Justice Elena Kagan also pushed that theme, telling Washington attorney Michael A. Carvin, who represented the objecting teachers, that he had a “heavy burden.”

“That’s always true in cases where somebody asks us to overrule a decision. It seems to be particularly true here,” Kagan said. “This is a case in which there are tens of thousands of contracts with these provisions. Those contracts affect millions of employees, maybe as high as 10 million employees. So what special justification are you offering here?”

Carvin replied that the strongest reason for overturning a precedent is when it “erroneously denies a fundamental right’’ — in this case, freedom of speech and association.

Kagan and other justices said the court’s precedents were clear that when government is acting as an employer, it can act as any employer in restricting employee rights.
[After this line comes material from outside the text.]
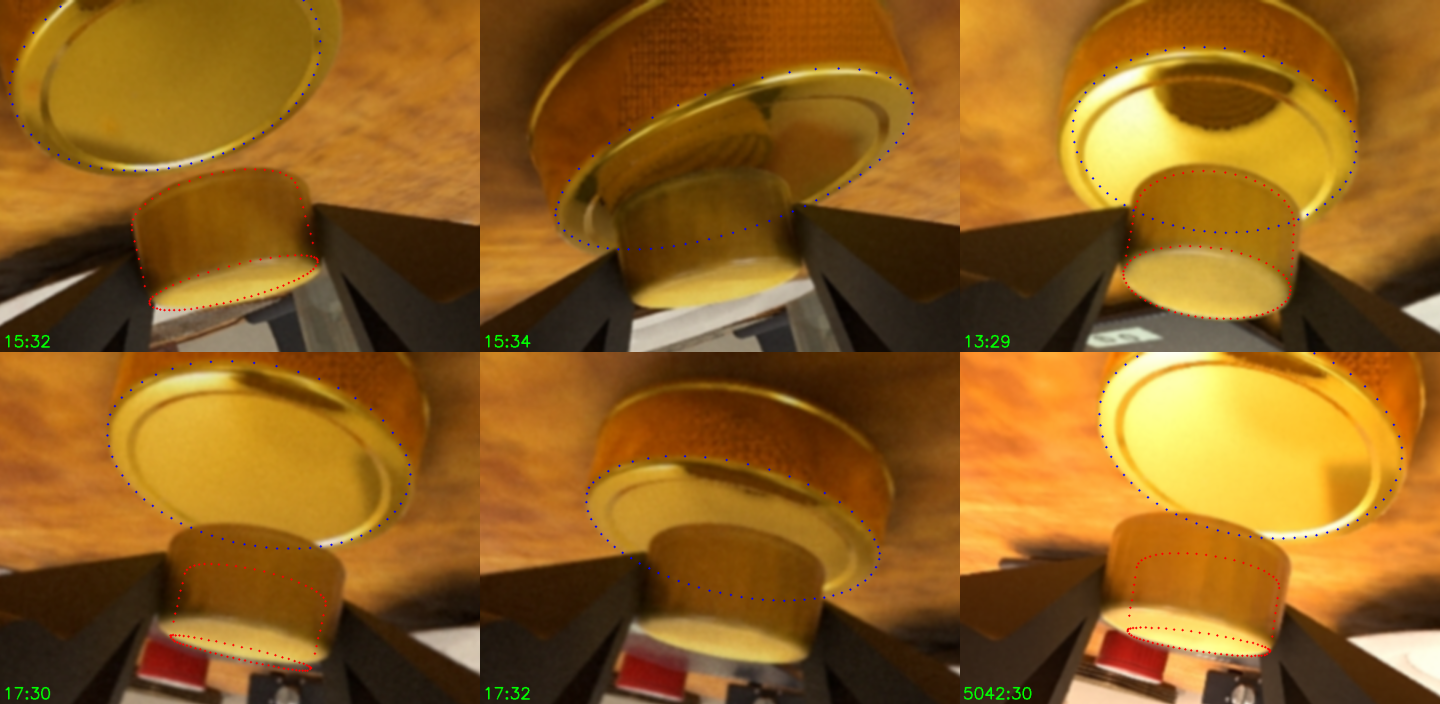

Frederick argued for leaving the decision about requiring fees to the individual states, rather than forbidding the process. “Different states have different experiences, and this is an opportunity for the states to draw upon those distinctive experiences in coming up with a system that’s fair for everyone,” he argued.

There seemed to be two options if a majority disagreed with Abood but was reluctant to overturn the precedent.

The justices could remand the case to the lower courts. Carvin and his clients had raced through the lower courts in hopes of getting the case to the Supreme Court faster.

The justices could also change how the agency fees are collected. Currently, the fees must be paid, and then employees “opt out” of funding the union’s political activities and receive money back. Objecting employees say that minimizes the burden on them.

But there was limited questioning from the justices about whether such a change might be an alternative to overturning the system.

The case is Friedrichs v. California Teachers Association.